Figure 8 shows an example of a method 800 for implementation at a network node in a communications network in accordance with embodiments of the present invention. As described in the examples above, the network is configured to communicate with a device and to process respective first data relating to an entity and output respective second data. At step 801 , the method comprises performing an assessment of a quality of one or more of the first data and the second data. At step 802, the method comprises, in dependence on the assessment of the quality of one or more of the first data and the second data, sending at least one of a signal and the second data to the device.

The solution can be extended to an arbitrary number of input nodes working together to infer the position, or other property, of the entity.

Where an input node is considered to process reliable data, the respective signal and the respective second data may be sent by the input node and received by the device in the same transmission (e.g. in the same data packet).

Another use of the network described above may be, for example, to form an estimated diagnosis of a disease or condition in a patient. In this case, the multiple input nodes may each measure a property of the patient (for example, blood pressure, breathing rate, heart rate etc) and process the data using their respective neural networks. The inference at the fusion node device may form an estimated diagnosis for the patient.

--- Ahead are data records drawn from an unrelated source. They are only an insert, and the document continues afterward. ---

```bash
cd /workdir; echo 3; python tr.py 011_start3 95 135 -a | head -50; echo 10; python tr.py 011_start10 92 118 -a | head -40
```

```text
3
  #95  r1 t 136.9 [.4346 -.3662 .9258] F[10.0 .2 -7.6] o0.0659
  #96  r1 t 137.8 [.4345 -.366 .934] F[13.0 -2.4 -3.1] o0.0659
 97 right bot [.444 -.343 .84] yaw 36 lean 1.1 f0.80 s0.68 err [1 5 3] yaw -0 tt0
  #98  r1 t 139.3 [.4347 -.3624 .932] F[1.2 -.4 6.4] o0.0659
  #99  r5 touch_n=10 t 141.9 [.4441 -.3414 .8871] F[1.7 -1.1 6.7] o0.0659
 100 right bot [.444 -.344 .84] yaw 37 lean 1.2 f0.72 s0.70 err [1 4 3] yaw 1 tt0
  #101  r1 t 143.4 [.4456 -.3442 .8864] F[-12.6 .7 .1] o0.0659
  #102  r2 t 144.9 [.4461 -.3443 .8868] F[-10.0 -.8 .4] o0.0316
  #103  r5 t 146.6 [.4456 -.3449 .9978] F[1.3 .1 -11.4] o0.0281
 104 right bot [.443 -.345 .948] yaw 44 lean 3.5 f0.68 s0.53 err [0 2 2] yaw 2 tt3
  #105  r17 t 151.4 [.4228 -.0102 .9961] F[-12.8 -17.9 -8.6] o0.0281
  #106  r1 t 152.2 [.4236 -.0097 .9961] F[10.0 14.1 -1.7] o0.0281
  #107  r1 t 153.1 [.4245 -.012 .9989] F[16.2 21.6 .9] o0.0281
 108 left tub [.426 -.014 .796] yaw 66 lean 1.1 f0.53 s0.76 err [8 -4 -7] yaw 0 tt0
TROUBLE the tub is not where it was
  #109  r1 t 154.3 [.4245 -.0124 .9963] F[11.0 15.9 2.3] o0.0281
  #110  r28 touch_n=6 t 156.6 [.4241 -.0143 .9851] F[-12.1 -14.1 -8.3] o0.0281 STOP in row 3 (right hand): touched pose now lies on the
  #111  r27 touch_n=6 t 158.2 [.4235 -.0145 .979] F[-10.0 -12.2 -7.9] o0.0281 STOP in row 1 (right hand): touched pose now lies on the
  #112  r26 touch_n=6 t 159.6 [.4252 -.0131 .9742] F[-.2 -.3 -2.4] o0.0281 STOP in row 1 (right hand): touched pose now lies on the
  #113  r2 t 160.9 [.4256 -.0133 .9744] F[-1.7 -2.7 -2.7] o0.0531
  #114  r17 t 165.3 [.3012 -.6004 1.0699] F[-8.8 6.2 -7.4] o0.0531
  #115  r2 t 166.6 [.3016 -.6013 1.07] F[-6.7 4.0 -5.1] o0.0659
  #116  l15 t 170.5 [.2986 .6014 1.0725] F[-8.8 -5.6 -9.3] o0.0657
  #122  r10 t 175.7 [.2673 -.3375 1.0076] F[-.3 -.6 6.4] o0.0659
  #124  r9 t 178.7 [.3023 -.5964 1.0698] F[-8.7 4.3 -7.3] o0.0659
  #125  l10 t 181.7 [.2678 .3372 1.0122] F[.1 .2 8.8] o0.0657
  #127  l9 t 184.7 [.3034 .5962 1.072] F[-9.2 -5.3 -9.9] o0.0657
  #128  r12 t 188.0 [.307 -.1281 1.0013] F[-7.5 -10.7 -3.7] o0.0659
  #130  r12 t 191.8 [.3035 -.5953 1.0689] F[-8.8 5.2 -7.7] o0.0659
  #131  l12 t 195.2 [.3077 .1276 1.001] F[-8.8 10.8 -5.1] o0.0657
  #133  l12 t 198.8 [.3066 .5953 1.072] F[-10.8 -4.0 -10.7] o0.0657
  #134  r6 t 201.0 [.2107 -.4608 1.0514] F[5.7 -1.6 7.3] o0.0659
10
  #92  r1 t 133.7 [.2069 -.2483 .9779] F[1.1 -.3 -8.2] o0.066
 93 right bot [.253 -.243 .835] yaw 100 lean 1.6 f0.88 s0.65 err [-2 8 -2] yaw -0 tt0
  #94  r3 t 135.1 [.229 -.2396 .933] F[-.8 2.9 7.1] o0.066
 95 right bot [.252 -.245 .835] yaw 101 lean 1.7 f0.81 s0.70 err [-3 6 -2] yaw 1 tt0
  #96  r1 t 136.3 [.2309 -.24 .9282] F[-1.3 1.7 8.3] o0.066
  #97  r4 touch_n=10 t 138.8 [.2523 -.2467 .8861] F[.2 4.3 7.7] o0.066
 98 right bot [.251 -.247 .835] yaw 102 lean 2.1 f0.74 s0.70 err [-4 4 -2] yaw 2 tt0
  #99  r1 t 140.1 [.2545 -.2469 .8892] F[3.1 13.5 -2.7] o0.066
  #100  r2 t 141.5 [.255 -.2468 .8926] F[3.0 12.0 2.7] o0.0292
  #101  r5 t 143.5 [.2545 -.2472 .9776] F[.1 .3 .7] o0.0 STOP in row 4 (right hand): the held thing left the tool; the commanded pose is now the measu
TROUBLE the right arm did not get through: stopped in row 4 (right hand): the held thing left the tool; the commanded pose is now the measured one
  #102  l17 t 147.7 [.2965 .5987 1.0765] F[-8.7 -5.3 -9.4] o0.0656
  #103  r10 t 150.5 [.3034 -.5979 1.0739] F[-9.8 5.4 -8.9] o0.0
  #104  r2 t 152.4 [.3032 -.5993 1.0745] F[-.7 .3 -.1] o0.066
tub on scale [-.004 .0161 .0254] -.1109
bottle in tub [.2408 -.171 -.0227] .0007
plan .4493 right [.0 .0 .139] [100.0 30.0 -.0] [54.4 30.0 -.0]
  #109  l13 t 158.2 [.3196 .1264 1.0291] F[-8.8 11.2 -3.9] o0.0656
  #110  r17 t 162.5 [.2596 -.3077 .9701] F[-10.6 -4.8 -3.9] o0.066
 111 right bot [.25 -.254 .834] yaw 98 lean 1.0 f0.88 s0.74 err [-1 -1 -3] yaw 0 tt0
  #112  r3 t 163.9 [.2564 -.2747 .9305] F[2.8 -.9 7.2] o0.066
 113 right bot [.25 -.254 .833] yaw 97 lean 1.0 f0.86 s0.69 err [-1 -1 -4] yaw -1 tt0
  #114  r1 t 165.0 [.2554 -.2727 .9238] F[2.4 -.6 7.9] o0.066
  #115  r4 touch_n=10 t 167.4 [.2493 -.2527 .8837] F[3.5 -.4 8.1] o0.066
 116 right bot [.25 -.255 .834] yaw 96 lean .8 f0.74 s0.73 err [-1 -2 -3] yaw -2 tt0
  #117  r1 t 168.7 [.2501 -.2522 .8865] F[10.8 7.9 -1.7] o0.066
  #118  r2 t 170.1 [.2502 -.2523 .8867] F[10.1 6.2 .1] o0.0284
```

The approach described herein allows for improved performance and better reliability compared to previous methods when dealing with missing or unreliable data during inference.

One of the advantages of the described architecture is that when an additional node is added, the previously trained NNs do not need to be retrained. This can significantly reduce the cost of introducing new nodes. Thus there is reduced training complexity when increasing the number of nodes, as well as reduced bandwidth requirements and fault aware inference.

The applicant hereby discloses in isolation each individual feature described herein and any combination of two or more such features, to the extent that such features or combinations are capable of being carried out based on the present specification as a whole in the light of the common general knowledge of a person skilled in the art, irrespective of whether such features or combinations of features solve any problems disclosed herein, and without limitation to the scope of the claims. The applicant indicates that aspects of the present invention may consist of any such individual feature or combination of features. In view of the foregoing description it will be evident to a person skilled in the art that various modifications may be made within the scope of the invention.